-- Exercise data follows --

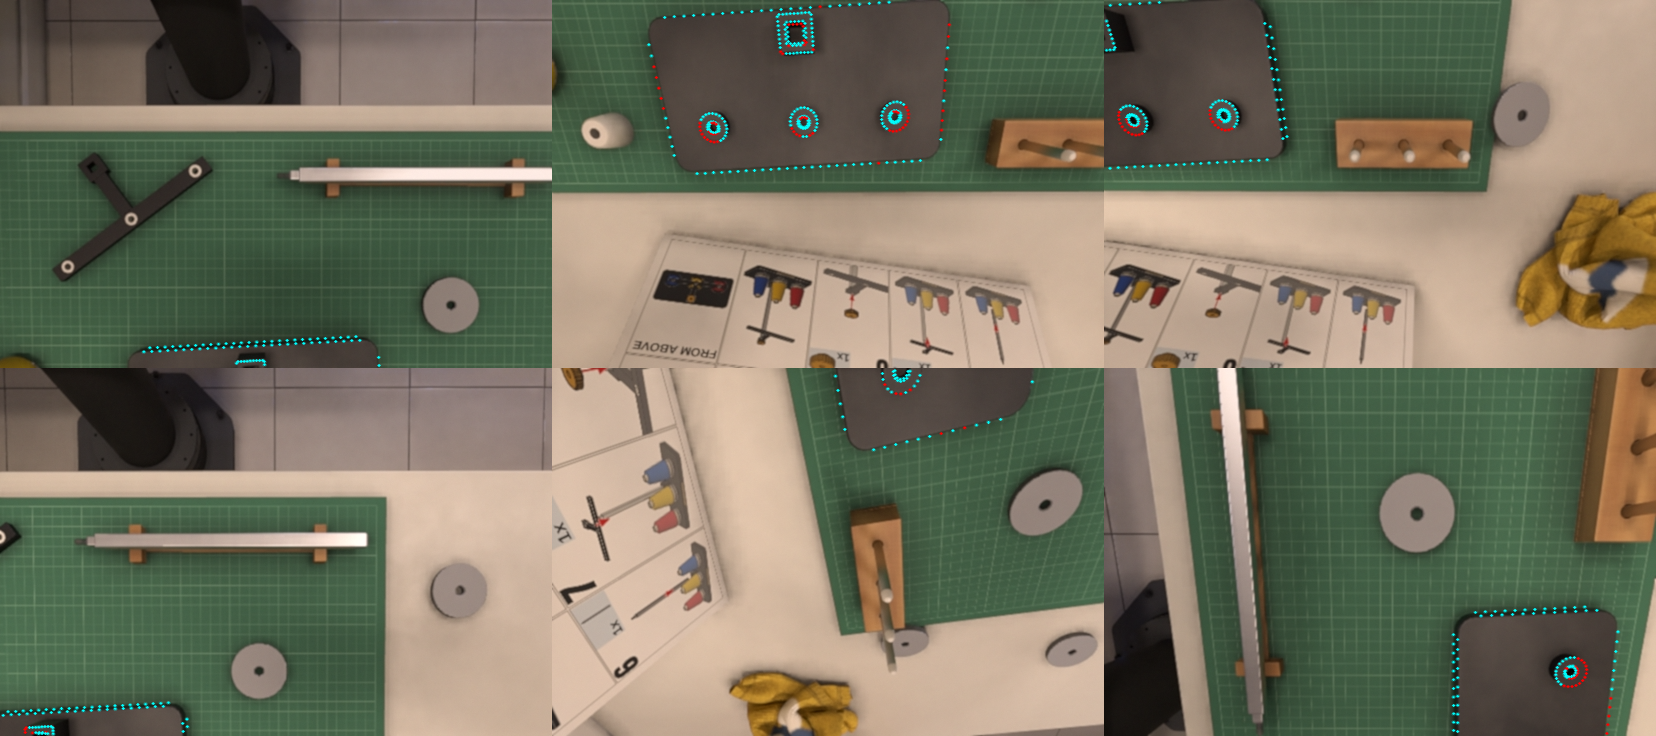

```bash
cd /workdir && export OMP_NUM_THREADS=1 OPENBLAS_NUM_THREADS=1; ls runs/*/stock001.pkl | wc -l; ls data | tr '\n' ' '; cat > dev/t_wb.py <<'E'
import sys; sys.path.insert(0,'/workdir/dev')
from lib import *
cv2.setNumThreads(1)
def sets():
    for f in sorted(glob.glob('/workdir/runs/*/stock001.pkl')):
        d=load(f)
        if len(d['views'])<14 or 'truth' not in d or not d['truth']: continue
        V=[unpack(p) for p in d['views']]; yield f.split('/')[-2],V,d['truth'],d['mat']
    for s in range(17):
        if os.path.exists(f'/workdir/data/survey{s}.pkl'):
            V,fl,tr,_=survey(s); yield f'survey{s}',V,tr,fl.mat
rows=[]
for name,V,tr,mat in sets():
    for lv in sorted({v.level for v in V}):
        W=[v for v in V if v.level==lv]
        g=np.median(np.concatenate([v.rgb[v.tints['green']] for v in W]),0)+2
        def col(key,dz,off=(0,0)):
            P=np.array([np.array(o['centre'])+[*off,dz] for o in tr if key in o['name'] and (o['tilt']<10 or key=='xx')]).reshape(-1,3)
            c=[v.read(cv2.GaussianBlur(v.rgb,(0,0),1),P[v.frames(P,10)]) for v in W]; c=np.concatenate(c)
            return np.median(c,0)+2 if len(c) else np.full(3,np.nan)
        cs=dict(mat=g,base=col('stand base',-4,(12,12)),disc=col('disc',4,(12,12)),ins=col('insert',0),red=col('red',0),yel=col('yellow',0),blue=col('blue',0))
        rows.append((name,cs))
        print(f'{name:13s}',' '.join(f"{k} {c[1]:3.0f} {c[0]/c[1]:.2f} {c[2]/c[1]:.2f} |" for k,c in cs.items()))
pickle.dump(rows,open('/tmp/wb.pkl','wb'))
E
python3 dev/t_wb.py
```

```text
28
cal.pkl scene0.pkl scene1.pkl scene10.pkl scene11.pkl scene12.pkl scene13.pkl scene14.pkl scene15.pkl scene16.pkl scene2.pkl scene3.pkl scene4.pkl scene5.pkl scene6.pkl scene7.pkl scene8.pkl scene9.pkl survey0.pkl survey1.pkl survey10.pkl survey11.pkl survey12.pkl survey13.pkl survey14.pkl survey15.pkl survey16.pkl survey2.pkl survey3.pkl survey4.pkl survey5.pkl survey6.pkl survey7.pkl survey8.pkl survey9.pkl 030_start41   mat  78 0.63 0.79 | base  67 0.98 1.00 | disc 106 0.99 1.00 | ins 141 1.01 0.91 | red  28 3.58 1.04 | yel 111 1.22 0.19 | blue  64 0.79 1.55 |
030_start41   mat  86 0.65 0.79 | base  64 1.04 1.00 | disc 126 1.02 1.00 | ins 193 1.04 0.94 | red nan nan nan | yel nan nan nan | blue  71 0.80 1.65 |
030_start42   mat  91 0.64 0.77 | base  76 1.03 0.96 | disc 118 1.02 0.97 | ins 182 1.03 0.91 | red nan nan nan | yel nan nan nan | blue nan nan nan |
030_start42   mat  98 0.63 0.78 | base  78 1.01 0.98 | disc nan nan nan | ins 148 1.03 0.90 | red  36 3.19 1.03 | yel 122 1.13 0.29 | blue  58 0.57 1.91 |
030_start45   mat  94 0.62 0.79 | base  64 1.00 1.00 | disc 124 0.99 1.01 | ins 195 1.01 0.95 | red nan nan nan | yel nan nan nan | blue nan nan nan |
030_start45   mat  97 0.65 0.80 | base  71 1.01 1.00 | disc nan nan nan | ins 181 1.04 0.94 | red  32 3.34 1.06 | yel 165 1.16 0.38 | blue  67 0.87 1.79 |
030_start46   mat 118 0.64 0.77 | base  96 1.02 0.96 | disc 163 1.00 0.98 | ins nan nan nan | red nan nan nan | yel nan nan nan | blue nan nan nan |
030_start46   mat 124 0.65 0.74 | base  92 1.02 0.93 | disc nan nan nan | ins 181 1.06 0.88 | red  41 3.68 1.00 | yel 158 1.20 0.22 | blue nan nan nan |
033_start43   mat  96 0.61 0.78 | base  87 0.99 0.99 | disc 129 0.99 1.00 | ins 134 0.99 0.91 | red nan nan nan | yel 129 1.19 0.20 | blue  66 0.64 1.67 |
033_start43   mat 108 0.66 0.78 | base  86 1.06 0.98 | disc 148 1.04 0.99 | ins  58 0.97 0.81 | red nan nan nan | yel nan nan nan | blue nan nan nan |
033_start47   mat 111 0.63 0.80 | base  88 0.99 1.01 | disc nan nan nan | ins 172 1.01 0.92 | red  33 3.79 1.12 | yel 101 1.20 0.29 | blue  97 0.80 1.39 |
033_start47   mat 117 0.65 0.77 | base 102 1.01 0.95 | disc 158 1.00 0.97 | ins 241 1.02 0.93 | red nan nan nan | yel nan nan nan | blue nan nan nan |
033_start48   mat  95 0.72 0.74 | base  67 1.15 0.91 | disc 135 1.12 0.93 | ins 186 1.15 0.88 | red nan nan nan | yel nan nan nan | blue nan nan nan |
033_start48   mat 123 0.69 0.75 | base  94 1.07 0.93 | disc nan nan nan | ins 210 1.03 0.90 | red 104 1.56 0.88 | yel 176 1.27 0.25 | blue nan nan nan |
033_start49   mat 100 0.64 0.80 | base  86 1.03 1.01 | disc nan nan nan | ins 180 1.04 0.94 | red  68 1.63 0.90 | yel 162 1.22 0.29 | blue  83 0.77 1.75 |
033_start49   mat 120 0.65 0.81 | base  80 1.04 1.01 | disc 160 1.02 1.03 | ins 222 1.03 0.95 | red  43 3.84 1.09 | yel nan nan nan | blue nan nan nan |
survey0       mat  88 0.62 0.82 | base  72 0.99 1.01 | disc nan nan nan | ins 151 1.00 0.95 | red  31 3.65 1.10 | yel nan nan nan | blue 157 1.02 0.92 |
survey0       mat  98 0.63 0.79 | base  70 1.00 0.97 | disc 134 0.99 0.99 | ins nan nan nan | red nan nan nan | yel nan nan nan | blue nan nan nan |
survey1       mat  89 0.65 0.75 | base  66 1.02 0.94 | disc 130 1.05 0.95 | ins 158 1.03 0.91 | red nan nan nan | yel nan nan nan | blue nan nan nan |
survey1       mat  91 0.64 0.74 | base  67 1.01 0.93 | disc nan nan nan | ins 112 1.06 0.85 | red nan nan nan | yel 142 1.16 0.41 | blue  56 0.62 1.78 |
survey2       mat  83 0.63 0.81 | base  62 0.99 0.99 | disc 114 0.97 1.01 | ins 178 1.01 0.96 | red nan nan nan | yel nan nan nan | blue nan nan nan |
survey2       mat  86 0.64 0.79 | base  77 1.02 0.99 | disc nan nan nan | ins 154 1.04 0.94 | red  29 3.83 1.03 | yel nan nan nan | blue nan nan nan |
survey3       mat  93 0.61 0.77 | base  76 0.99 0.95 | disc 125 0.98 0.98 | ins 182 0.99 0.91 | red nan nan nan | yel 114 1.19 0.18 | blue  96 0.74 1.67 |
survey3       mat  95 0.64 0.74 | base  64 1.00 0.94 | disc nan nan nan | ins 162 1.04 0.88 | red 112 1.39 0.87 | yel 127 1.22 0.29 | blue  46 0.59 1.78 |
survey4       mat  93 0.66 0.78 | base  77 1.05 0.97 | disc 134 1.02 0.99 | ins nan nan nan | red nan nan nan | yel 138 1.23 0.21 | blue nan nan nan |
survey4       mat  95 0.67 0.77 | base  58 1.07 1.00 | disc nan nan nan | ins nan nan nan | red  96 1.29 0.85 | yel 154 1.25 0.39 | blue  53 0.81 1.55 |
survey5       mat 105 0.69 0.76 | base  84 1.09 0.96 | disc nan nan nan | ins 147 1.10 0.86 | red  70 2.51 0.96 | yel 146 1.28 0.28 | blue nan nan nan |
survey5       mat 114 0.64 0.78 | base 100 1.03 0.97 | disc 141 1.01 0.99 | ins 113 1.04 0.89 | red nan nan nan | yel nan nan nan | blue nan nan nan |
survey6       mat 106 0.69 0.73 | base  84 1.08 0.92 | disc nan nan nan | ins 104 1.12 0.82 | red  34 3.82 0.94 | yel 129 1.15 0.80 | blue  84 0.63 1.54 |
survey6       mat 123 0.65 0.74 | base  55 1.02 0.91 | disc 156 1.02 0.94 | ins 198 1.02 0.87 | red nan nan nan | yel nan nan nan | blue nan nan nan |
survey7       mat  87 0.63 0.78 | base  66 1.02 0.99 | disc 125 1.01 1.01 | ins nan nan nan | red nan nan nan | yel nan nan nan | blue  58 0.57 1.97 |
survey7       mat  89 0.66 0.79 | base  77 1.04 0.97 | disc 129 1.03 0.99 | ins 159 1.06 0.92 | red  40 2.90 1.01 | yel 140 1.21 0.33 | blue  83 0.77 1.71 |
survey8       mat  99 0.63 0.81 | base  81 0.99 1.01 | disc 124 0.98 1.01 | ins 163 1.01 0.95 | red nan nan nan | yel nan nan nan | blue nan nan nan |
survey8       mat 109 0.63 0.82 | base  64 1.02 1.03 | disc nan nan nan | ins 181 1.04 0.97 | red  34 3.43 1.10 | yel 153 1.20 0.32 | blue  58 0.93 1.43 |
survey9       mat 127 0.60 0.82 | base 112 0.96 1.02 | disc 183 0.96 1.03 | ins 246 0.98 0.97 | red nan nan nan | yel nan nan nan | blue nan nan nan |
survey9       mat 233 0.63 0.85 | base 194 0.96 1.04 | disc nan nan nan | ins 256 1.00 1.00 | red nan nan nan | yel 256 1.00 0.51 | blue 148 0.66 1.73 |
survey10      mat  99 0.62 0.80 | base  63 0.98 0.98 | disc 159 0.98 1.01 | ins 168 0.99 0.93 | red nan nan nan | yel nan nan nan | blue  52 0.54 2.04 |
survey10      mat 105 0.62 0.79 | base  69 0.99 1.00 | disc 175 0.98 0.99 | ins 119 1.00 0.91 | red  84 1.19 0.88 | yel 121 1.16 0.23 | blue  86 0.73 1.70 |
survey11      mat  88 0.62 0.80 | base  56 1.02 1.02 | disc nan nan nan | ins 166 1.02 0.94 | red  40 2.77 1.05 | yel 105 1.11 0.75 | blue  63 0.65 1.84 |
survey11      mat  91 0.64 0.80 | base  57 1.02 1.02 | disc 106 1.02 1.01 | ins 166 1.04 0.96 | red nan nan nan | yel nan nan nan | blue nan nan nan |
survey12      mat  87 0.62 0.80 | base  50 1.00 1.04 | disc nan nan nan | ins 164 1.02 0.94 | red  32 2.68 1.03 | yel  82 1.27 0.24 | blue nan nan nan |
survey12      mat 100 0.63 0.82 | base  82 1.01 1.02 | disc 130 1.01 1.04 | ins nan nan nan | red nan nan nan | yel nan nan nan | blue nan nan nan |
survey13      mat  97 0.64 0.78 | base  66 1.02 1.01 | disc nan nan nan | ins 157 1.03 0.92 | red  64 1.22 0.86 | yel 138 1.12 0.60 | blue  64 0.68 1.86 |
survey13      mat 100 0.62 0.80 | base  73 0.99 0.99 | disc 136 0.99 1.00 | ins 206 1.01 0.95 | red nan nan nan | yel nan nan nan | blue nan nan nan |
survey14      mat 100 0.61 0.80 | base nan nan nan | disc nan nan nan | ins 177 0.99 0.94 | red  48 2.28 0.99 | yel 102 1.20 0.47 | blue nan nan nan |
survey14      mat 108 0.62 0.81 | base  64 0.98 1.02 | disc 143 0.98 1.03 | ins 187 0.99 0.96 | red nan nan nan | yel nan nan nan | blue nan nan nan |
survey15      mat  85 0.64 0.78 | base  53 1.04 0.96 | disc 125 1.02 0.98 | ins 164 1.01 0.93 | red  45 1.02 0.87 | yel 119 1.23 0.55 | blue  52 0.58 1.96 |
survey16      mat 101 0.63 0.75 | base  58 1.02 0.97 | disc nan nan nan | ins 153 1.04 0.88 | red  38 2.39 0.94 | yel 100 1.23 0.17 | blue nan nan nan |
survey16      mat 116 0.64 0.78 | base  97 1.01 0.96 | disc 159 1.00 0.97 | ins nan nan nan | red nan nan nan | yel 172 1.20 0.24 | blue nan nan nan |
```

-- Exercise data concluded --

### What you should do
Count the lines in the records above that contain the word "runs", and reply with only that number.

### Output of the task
2